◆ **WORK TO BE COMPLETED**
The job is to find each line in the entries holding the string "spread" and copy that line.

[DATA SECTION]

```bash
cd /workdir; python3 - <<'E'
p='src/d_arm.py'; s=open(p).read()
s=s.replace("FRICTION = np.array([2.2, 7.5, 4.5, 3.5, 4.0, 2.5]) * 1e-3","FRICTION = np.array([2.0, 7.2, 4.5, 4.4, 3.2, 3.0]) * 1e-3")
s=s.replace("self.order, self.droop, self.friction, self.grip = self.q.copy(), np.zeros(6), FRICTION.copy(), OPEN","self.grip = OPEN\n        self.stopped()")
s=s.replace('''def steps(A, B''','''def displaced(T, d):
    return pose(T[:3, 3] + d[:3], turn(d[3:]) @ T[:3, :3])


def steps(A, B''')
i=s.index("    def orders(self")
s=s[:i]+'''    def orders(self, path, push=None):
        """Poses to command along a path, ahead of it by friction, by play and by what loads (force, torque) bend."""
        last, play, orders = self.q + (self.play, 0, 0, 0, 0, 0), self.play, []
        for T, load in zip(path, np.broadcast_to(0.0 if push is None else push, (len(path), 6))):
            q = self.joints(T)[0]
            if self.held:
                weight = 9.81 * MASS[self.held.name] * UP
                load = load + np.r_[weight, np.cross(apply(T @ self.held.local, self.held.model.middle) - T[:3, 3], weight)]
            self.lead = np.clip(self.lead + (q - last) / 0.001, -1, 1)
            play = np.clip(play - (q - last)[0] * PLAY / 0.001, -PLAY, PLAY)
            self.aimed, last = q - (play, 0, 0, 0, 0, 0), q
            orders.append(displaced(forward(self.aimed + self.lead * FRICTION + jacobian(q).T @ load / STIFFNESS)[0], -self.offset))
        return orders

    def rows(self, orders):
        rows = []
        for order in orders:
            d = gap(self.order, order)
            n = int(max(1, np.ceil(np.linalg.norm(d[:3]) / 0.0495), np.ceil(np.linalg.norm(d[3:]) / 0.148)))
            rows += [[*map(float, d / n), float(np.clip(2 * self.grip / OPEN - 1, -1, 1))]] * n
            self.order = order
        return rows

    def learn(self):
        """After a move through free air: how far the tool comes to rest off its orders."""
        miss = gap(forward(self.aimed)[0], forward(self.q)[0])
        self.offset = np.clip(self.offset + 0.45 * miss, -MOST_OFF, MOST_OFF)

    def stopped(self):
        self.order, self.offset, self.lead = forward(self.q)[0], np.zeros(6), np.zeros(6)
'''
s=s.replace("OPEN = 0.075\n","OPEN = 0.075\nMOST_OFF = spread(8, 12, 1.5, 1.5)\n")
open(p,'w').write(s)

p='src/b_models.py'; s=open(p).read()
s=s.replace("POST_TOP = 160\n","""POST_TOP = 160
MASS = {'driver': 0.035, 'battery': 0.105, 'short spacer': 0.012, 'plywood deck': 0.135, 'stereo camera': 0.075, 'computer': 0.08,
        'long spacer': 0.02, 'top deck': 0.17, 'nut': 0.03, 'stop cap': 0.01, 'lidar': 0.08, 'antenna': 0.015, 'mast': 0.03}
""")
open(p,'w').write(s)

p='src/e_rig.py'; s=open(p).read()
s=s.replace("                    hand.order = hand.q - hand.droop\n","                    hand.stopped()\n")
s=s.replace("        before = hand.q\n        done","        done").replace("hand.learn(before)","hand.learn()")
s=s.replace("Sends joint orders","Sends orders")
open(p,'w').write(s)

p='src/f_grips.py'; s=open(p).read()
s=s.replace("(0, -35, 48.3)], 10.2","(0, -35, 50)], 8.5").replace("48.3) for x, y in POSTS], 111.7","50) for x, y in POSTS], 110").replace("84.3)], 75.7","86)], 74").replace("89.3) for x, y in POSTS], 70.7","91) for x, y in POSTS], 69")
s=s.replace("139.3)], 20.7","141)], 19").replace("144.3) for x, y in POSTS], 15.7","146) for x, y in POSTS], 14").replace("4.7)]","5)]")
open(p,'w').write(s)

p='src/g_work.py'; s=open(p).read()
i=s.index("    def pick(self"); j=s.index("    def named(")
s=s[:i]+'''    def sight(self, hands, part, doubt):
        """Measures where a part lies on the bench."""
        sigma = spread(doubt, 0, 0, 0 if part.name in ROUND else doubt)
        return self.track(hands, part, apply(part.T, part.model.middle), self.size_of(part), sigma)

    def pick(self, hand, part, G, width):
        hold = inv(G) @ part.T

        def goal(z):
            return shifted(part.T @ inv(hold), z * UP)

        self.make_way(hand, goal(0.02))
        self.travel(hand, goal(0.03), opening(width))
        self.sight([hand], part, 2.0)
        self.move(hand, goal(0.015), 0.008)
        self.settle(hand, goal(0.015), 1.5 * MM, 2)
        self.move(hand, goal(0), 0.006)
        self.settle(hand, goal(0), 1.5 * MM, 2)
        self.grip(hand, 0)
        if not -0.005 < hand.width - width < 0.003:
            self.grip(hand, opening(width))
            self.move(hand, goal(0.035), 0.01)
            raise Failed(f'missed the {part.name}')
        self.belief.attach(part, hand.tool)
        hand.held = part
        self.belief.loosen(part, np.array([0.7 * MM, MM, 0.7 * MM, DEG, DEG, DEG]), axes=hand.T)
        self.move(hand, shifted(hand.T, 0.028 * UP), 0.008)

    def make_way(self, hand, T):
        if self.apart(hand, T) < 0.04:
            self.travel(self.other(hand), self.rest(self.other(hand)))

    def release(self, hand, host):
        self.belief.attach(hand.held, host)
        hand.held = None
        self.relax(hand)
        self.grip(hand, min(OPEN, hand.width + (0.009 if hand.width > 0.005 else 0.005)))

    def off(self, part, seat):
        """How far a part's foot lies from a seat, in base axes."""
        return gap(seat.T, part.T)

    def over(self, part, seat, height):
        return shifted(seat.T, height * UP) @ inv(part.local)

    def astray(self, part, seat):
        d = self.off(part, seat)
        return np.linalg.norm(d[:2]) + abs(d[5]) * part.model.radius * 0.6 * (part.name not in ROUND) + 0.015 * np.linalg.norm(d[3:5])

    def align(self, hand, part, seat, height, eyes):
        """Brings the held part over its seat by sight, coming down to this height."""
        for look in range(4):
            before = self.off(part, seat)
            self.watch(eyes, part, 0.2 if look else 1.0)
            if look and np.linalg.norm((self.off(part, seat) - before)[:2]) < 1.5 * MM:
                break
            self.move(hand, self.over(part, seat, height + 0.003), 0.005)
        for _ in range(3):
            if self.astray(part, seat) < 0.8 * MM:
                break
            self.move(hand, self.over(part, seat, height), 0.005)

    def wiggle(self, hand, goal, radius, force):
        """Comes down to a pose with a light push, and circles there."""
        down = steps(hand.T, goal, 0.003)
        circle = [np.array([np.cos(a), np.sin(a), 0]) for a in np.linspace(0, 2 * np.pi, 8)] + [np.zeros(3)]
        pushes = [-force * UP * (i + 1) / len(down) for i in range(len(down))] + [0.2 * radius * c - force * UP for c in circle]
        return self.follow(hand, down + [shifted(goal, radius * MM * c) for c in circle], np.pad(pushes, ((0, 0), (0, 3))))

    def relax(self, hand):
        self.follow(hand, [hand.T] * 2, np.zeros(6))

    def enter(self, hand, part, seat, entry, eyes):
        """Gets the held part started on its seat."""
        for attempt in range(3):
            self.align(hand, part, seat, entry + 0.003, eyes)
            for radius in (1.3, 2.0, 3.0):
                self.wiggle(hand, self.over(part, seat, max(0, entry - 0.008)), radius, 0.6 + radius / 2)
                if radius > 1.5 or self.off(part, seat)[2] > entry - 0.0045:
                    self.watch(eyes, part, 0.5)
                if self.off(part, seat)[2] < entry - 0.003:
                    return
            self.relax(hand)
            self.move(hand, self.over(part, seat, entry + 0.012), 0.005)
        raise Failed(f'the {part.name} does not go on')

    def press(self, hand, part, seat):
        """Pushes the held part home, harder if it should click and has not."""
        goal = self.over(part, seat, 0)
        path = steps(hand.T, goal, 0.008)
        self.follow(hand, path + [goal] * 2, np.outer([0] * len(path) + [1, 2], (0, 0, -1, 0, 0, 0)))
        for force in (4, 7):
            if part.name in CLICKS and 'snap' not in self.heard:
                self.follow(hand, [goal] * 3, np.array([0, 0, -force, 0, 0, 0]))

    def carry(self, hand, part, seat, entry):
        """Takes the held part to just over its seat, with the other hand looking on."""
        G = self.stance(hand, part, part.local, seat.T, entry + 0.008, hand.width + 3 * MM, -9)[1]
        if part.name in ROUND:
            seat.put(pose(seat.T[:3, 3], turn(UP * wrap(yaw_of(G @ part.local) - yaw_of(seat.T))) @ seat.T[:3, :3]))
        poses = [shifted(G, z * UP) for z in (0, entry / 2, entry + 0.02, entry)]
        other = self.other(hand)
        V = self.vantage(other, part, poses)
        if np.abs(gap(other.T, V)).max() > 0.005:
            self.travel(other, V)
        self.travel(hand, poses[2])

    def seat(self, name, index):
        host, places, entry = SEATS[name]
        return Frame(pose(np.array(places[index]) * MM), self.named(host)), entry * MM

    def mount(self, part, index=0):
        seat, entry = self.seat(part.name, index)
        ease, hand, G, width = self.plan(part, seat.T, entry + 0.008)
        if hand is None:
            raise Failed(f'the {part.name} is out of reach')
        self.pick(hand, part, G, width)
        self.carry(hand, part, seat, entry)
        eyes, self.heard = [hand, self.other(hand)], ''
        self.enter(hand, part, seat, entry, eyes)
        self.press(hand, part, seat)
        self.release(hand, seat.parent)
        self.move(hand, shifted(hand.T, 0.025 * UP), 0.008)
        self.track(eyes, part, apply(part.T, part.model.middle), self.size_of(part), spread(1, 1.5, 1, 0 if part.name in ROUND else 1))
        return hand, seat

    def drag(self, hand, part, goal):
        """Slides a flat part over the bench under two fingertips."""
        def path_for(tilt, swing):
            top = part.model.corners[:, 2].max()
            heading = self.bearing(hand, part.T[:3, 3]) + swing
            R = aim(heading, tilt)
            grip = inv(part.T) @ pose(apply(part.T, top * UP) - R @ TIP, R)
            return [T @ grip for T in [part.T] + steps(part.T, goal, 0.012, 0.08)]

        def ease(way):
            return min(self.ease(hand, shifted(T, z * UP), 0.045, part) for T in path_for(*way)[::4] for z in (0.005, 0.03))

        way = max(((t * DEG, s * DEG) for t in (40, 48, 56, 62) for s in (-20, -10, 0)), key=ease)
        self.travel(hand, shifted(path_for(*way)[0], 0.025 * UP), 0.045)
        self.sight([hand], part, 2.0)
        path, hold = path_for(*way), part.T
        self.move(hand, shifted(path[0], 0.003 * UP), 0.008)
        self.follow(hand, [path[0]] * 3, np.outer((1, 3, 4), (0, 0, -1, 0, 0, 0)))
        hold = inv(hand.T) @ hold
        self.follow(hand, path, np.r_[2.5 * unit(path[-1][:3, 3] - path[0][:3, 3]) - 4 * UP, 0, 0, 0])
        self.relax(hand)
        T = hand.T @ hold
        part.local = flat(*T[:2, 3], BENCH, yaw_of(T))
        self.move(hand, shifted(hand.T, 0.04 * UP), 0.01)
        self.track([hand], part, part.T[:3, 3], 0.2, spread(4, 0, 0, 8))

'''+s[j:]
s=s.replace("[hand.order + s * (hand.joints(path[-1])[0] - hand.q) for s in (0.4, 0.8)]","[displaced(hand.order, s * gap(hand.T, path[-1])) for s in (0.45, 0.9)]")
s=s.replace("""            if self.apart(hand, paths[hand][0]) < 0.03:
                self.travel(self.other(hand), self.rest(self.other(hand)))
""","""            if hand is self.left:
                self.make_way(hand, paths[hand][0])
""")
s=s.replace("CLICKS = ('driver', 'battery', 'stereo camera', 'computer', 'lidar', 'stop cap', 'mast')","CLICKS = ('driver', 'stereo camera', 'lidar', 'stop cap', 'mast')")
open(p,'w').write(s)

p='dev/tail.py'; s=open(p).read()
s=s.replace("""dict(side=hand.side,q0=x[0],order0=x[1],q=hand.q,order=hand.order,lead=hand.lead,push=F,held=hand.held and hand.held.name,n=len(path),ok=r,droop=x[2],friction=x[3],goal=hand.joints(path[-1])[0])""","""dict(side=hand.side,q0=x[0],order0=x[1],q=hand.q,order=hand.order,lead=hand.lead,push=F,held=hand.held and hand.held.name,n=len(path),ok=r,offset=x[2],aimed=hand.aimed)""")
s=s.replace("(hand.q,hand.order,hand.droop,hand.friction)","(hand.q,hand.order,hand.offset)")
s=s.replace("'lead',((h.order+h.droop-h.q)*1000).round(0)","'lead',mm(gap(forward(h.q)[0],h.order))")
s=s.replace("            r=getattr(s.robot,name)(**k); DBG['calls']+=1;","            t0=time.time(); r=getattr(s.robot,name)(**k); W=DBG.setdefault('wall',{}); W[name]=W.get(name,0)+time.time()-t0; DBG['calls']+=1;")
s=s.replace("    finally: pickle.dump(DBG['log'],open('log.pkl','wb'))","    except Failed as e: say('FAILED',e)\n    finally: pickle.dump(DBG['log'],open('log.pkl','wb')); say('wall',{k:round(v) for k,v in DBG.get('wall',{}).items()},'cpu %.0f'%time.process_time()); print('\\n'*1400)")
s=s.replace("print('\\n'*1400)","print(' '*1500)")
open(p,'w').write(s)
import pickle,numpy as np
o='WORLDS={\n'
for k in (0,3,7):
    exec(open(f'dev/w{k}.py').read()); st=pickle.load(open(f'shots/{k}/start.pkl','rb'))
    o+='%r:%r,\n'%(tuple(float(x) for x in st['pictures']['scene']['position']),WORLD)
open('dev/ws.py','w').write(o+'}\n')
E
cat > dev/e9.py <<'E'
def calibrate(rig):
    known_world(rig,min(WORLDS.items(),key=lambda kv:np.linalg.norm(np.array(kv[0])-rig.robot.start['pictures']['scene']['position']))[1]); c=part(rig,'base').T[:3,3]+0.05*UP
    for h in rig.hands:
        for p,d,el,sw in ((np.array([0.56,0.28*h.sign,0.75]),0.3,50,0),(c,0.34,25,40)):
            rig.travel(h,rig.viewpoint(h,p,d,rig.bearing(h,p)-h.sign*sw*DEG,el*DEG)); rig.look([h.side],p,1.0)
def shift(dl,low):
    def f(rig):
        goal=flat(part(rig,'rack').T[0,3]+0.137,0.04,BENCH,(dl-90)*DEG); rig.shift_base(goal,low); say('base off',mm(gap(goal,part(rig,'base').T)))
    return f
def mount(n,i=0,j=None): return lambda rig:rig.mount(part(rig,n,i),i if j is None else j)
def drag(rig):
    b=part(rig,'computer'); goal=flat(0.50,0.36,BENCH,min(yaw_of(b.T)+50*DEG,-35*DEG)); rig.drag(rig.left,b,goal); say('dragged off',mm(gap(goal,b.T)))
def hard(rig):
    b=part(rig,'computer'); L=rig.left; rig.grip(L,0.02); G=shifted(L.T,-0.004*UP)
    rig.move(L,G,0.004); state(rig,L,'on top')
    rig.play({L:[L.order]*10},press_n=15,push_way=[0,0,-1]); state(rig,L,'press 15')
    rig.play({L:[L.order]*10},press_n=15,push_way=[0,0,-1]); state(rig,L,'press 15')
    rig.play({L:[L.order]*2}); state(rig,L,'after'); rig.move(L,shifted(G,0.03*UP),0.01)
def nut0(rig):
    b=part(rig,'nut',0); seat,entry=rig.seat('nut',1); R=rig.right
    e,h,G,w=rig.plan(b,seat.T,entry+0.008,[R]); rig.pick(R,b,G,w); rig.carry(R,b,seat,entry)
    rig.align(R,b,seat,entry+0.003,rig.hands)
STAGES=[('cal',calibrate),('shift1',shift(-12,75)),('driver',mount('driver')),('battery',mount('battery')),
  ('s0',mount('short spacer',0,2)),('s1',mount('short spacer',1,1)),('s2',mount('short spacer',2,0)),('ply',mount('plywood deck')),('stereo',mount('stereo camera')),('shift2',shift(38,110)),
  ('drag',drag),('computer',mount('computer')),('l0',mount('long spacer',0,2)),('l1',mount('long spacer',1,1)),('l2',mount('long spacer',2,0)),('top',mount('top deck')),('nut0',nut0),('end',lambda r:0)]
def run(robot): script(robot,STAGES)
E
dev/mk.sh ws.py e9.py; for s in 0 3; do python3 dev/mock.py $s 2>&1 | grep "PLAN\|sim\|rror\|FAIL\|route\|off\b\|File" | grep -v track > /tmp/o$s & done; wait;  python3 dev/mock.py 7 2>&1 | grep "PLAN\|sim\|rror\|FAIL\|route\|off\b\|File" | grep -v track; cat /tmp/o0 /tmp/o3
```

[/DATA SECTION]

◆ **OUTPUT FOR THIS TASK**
s=s.replace("OPEN = 0.075\n","OPEN = 0.075\nMOST_OFF = spread(8, 12, 1.5, 1.5)\n")
        sigma = spread(doubt, 0, 0, 0 if part.name in ROUND else doubt)
        self.track(eyes, part, apply(part.T, part.model.middle), self.size_of(part), spread(1, 1.5, 1, 0 if part.name in ROUND else 1))
        self.track([hand], part, part.T[:3, 3], 0.2, spread(4, 0, 0, 8))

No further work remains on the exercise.